Chinese art should always be rooted in its own tradition and history, he says.

"In the 1980s, with flood of various Western thoughts and art forms, some Chinese called for a total overhaul of traditional Chinese art," he recalls. "I also tried some experimental paintings at that time, but gradually I realized that the revolution in traditional ink-wash paintings is not a thorough abandoning of the past. It is the pursuit of the core and spirit of culture."

Long frequently travels around the country and visits the West on sketching trips.

Shang Hui, a renowned art critic, calls Long's works "very daunting and impressive."

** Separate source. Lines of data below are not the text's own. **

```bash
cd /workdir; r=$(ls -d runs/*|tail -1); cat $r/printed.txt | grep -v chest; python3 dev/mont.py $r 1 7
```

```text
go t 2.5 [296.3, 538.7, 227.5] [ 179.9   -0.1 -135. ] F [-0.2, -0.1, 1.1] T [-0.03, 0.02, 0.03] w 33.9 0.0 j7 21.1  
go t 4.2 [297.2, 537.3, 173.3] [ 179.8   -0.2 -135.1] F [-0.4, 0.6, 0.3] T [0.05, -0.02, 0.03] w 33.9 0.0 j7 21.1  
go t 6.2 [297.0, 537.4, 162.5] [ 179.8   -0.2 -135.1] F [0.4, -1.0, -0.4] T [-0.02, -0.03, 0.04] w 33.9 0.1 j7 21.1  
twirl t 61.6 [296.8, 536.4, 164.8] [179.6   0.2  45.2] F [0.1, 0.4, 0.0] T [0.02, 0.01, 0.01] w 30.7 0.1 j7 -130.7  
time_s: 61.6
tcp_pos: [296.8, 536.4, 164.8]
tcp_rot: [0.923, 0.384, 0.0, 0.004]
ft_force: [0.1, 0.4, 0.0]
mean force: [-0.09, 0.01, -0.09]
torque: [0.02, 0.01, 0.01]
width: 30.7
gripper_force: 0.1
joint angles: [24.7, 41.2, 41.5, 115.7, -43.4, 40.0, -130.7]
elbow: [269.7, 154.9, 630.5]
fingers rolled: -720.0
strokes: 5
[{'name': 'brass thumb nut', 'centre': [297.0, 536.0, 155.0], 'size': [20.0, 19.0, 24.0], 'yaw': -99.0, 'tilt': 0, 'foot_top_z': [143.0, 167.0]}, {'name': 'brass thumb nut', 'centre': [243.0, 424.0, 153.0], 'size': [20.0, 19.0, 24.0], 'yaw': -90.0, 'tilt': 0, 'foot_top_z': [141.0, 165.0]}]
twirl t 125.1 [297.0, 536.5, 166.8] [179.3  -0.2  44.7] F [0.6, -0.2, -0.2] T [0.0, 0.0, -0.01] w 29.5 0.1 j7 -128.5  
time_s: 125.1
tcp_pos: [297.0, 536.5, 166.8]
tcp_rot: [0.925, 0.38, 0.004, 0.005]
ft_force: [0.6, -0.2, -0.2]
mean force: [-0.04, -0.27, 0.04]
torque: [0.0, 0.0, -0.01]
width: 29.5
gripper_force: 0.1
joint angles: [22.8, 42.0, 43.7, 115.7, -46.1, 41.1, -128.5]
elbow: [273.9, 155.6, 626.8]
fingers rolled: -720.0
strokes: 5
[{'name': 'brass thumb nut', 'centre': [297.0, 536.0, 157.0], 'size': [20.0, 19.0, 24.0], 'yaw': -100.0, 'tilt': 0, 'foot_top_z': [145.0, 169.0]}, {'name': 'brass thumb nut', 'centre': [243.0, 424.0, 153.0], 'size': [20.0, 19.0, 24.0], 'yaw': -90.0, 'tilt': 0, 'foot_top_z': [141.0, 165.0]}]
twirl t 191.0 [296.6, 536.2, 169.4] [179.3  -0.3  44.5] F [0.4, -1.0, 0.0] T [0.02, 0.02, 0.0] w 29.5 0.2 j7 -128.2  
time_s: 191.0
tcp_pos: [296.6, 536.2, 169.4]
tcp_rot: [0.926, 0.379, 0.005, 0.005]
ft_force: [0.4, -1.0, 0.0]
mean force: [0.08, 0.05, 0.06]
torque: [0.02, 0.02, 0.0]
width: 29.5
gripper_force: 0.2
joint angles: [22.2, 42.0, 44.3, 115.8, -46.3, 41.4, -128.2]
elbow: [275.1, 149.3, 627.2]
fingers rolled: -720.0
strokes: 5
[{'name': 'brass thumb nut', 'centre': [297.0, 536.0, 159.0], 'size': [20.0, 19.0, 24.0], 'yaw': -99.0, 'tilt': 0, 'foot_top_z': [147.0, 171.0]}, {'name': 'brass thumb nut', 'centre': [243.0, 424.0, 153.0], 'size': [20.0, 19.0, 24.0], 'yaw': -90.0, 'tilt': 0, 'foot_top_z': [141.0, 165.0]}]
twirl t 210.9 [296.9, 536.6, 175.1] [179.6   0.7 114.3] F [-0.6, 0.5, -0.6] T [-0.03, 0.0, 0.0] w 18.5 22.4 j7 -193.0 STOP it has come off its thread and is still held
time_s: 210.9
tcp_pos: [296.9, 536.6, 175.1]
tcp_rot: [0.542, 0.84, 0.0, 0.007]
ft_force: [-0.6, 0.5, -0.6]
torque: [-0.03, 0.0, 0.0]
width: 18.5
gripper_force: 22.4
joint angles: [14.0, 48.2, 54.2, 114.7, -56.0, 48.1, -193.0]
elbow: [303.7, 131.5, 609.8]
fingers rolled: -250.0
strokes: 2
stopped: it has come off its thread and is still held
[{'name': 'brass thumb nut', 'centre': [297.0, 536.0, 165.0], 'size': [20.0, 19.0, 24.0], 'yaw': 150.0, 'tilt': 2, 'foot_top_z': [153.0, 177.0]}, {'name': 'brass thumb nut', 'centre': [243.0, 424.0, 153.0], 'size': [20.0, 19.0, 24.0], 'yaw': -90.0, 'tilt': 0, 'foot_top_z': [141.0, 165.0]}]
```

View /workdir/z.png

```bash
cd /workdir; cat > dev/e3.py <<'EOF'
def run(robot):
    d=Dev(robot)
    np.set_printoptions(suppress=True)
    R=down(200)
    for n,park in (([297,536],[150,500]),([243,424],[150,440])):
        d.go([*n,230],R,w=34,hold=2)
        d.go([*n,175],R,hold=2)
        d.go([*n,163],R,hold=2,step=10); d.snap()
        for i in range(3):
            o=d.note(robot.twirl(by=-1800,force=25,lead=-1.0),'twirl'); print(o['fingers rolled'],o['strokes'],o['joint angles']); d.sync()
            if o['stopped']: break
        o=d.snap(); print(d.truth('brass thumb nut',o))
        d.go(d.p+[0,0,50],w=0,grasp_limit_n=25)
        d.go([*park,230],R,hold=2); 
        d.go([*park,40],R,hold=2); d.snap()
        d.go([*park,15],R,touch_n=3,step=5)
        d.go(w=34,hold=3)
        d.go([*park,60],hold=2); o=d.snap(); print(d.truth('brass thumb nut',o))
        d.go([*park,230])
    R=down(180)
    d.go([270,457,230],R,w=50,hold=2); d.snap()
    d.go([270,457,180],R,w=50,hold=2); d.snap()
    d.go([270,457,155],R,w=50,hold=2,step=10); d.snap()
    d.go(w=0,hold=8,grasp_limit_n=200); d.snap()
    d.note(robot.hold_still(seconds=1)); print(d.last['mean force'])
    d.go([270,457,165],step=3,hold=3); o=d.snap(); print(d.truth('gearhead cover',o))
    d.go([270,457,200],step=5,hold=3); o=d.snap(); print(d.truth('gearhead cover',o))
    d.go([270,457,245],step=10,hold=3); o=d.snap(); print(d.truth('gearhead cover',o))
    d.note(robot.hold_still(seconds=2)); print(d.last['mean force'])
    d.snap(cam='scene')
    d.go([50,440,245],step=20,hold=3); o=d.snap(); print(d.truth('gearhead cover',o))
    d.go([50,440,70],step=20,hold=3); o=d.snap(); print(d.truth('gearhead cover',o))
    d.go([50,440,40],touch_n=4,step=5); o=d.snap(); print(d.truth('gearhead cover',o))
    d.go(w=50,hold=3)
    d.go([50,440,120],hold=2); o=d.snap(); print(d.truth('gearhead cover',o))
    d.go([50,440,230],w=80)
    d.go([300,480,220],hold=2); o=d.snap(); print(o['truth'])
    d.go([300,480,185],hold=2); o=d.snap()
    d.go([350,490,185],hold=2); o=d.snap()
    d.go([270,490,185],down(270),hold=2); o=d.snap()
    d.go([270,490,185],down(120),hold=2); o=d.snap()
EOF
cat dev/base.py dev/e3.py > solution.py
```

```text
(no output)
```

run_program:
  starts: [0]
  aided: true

"Long has a rare capacity and is swift in controlling big tableau. I once witnessed Long completing a 7-meter-long scroll on his table without taking a break," he says.

It is usually said that qi or life force in traditional ink-wash painting is difficult to achieve in large-scale works.

Long is an exception and his overwhelming works, some 2x5 meters, are bursting with controlled energy and some use vivid color.

"That's the impressive part of Long's work," says Liang Jiang, vice director of the Chinese Painting Academy. "I've always said Long's paintings are perfect to hang in a palace or the lobby of a five-star hotel, since his work radiates strong energy and vibrancy."

His landscapes are not poetic or romantic, but grand and masculine.

"I am not simply painting the external beauty of the landscapes," says Long.

"Instead, I want to establish the spiritual garden of Chinese culture, that's the essence of my art. Maybe that's why some people say they find the undying spirit of the Chinese nation in my work."

In addition to Chinese landscapes, Long also depicts Western landscapes and buildings, such as a towering cathedral against a dark blue sky.

"Viewers may find a different ambience. Art has many possibilities. I wanted to have a try and some Chinese brush strokes can only produce Chinese scenes," he says.